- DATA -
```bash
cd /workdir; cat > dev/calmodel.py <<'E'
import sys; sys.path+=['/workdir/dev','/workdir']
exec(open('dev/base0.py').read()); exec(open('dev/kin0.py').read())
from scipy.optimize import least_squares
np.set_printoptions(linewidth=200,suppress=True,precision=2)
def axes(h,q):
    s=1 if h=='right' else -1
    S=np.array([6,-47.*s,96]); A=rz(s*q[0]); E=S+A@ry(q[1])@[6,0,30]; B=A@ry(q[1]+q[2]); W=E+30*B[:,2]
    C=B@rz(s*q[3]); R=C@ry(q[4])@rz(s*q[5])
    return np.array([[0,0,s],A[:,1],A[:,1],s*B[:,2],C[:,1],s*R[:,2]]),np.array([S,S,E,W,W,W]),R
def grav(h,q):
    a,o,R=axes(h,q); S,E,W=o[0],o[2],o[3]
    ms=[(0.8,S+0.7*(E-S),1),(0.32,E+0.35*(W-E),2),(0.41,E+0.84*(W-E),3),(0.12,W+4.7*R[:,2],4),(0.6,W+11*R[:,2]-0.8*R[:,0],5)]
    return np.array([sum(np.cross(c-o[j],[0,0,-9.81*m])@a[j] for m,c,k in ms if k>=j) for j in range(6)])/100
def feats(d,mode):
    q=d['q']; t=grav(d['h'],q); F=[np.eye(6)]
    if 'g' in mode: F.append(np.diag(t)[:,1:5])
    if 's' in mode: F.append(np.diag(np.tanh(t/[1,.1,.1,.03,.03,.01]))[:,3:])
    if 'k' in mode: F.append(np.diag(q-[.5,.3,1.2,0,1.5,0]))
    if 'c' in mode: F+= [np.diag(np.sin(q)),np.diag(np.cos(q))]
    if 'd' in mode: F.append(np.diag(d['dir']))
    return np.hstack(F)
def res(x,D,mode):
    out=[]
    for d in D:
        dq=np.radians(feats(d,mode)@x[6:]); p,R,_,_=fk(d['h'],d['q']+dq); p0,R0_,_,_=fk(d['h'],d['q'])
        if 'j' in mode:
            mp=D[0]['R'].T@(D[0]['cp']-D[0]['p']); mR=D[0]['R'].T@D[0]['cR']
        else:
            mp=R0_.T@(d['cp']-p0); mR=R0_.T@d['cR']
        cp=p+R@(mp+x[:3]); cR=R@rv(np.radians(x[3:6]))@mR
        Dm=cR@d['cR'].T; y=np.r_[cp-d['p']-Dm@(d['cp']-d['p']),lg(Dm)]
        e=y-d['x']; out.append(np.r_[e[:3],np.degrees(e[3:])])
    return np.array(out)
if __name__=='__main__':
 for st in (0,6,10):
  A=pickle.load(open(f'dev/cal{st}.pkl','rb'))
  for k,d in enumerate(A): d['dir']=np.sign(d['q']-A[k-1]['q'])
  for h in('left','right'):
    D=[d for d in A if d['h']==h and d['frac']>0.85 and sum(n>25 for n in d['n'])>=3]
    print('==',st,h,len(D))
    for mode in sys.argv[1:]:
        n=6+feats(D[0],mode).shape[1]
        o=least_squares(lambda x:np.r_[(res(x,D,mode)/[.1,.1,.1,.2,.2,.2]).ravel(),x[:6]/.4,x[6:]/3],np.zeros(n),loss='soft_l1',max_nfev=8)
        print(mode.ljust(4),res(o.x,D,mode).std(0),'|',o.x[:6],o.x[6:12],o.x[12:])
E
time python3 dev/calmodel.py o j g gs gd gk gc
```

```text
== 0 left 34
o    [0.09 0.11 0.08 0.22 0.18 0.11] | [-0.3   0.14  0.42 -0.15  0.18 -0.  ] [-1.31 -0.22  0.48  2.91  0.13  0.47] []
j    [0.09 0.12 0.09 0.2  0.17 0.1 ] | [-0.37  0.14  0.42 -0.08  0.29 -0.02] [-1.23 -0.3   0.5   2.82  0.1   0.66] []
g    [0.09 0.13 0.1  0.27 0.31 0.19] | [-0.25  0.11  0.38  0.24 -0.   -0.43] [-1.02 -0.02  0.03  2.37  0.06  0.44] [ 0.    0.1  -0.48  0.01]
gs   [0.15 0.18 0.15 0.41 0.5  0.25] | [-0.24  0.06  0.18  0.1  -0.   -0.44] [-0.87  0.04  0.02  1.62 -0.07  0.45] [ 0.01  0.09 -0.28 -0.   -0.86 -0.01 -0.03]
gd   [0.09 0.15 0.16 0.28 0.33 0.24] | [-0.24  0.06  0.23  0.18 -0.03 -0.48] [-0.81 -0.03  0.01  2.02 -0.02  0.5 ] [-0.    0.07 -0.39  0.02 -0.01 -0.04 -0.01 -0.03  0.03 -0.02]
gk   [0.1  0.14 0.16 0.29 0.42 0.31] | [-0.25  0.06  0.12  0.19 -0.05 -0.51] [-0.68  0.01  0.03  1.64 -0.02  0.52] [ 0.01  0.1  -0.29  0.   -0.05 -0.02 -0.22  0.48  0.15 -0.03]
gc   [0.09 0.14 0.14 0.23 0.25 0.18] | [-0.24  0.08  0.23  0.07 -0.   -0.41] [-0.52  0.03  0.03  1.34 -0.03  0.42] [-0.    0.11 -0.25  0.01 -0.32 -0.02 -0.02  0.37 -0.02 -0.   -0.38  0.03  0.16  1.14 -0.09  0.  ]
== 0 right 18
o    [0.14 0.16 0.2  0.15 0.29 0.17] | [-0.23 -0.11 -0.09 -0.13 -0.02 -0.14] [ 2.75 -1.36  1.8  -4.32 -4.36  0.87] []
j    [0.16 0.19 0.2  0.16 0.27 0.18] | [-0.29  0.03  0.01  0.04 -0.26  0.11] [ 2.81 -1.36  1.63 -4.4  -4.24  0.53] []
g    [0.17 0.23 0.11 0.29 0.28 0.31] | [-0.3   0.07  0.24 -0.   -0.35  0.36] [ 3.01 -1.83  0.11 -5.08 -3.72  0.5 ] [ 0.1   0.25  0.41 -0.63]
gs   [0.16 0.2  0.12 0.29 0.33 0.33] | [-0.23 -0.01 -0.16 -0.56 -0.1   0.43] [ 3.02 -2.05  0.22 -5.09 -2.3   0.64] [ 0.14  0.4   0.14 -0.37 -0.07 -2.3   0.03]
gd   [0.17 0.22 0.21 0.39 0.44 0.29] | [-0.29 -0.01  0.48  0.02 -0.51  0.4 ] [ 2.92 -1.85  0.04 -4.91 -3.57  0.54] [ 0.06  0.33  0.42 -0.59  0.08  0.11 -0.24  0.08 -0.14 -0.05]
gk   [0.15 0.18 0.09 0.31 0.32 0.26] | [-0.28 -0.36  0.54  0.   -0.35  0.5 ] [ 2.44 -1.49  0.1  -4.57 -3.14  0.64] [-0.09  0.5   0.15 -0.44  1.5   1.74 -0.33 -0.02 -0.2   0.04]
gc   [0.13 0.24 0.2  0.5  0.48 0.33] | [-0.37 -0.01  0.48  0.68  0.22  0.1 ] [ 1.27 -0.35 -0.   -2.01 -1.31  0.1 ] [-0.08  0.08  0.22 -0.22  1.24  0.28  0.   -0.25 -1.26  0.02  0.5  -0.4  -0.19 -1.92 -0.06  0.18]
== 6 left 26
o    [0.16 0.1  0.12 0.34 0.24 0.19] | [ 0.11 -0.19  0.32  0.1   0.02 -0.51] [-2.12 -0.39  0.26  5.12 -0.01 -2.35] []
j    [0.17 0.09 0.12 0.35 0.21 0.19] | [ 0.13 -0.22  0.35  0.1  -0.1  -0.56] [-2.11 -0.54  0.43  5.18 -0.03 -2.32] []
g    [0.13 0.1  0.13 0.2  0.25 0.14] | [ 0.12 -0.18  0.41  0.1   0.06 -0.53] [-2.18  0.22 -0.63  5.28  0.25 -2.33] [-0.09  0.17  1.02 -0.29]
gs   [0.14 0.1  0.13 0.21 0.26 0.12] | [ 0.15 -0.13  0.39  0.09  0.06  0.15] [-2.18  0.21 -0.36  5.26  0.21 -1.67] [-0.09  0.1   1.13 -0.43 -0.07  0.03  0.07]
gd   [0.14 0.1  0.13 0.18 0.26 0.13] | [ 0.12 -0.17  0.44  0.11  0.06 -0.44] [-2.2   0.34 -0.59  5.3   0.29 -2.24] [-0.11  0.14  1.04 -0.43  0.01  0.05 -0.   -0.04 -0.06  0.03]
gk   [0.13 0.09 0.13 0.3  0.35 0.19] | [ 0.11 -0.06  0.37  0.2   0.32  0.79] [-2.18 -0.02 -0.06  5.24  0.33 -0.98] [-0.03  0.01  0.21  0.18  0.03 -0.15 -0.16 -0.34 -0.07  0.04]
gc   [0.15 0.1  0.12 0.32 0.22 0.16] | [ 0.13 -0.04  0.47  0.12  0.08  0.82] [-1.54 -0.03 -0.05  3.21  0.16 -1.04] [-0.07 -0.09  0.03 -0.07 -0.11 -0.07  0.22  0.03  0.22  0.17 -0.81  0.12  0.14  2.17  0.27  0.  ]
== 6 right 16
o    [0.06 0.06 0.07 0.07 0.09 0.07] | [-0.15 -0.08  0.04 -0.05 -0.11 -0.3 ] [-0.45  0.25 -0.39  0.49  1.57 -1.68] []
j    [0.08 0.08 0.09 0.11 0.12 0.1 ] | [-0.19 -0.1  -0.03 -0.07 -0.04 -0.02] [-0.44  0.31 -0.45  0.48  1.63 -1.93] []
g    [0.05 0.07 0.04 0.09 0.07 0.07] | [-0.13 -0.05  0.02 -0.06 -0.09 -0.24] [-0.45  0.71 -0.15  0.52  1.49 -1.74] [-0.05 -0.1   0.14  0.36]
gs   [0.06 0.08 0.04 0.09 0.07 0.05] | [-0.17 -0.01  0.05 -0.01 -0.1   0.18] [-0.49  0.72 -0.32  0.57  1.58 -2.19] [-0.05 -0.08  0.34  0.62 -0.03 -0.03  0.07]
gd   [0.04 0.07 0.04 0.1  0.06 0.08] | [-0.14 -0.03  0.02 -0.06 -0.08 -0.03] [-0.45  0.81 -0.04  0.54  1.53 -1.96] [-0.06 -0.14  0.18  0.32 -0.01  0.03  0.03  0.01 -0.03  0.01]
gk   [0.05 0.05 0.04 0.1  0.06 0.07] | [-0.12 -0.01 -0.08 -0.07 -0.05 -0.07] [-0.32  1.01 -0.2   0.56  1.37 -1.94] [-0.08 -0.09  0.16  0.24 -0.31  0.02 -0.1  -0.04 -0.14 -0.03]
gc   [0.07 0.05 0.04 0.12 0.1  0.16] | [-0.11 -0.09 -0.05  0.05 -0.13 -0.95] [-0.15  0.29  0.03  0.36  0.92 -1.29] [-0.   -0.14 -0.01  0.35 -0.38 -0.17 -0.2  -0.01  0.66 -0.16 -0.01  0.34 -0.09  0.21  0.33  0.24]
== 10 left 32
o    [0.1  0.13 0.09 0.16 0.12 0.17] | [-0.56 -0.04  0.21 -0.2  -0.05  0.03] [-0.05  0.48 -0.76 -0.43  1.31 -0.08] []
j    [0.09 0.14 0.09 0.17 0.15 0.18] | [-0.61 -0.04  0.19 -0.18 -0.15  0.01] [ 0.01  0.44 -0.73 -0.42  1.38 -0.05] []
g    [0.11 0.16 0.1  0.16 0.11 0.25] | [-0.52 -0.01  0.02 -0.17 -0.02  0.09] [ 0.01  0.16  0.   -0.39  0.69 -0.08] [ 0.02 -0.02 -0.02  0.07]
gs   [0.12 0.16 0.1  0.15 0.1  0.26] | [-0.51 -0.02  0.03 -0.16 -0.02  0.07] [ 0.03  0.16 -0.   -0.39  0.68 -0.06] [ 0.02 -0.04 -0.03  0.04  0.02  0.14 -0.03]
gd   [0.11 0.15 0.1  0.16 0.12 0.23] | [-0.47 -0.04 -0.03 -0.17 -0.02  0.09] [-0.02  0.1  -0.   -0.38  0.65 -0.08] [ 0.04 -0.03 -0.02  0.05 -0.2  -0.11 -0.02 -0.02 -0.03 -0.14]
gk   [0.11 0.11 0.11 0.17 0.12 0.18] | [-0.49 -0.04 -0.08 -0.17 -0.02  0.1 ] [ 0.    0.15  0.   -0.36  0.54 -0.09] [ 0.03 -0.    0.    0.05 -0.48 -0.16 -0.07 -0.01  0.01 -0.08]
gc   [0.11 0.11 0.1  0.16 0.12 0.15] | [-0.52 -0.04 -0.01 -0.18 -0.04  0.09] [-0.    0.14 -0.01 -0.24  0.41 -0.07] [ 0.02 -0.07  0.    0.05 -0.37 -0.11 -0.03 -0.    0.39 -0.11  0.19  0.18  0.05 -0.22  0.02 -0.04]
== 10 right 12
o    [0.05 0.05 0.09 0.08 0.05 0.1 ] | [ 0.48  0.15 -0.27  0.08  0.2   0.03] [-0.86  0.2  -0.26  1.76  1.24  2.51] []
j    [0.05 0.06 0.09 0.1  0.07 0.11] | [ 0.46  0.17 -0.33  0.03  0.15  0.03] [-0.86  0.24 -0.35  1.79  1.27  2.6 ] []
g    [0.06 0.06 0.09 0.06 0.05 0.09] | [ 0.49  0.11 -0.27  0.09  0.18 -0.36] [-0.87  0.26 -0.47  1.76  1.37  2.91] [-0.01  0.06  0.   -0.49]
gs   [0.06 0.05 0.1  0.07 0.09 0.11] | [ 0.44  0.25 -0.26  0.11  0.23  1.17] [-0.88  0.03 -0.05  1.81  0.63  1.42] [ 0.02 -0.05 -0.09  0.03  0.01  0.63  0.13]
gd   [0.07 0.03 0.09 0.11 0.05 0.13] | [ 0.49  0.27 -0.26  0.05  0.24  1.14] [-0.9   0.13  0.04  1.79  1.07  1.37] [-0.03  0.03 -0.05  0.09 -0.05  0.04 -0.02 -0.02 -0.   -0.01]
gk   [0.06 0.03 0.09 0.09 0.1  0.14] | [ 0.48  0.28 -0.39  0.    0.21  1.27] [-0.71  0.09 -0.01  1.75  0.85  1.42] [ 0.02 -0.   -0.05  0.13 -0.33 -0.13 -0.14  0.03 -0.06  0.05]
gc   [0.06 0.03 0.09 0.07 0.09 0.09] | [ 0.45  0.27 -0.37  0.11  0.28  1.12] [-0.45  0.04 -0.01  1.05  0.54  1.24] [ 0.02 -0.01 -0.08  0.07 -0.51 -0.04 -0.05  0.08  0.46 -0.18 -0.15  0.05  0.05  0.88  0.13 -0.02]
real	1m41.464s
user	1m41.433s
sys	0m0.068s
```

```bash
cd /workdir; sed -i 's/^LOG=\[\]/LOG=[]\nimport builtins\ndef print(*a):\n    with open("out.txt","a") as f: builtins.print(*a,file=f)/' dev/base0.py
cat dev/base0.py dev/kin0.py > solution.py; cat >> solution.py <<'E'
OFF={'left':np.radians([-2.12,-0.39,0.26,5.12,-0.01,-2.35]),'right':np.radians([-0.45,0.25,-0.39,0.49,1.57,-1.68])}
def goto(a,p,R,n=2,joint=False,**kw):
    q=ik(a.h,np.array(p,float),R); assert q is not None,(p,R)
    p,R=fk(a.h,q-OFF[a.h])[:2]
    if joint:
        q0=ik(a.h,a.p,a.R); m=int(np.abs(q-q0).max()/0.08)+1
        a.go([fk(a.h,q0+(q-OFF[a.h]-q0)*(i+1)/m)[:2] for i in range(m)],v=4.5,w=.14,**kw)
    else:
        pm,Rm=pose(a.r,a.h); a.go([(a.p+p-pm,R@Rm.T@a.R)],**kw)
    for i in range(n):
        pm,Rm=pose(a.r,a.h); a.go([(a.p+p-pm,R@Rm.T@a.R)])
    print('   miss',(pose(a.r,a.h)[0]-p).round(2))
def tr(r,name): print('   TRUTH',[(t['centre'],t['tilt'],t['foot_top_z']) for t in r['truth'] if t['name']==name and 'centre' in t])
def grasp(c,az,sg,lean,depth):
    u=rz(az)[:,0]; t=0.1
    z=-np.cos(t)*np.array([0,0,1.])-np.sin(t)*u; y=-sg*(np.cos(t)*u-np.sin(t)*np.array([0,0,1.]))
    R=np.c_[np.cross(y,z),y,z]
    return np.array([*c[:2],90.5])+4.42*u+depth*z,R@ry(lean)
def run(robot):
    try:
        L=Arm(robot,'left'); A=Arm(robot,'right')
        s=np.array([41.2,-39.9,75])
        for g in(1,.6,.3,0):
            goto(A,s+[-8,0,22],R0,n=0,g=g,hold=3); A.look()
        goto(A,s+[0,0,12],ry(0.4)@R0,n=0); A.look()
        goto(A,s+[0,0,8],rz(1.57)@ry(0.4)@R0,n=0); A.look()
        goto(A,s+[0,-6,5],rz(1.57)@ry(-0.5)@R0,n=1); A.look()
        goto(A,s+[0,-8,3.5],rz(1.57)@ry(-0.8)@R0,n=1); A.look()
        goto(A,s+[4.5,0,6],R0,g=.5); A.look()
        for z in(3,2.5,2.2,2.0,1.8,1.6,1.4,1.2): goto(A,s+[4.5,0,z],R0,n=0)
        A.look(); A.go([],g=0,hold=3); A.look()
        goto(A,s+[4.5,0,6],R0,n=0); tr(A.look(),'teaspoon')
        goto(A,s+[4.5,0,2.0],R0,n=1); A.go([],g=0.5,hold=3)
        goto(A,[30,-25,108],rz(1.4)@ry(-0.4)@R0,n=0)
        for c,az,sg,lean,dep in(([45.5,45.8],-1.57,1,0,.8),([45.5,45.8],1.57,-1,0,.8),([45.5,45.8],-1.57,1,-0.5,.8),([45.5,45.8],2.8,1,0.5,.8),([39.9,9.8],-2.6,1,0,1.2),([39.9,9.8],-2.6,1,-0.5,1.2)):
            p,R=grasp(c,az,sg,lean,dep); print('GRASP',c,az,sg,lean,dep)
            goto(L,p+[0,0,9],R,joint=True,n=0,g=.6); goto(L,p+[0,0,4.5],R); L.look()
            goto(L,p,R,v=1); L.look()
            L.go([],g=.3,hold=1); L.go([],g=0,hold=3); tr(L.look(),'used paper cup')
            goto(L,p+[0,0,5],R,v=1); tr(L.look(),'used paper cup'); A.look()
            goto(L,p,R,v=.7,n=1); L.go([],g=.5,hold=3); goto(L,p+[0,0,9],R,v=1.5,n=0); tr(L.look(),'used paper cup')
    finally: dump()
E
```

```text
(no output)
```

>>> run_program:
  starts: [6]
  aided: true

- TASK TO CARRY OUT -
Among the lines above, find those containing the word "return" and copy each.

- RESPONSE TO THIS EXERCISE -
    return np.array([[0,0,s],A[:,1],A[:,1],s*B[:,2],C[:,1],s*R[:,2]]),np.array([S,S,E,W,W,W]),R
    return np.array([sum(np.cross(c-o[j],[0,0,-9.81*m])@a[j] for m,c,k in ms if k>=j) for j in range(6)])/100
    return np.hstack(F)
    return np.array(out)
    return np.array([*c[:2],90.5])+4.42*u+depth*z,R@ry(lean)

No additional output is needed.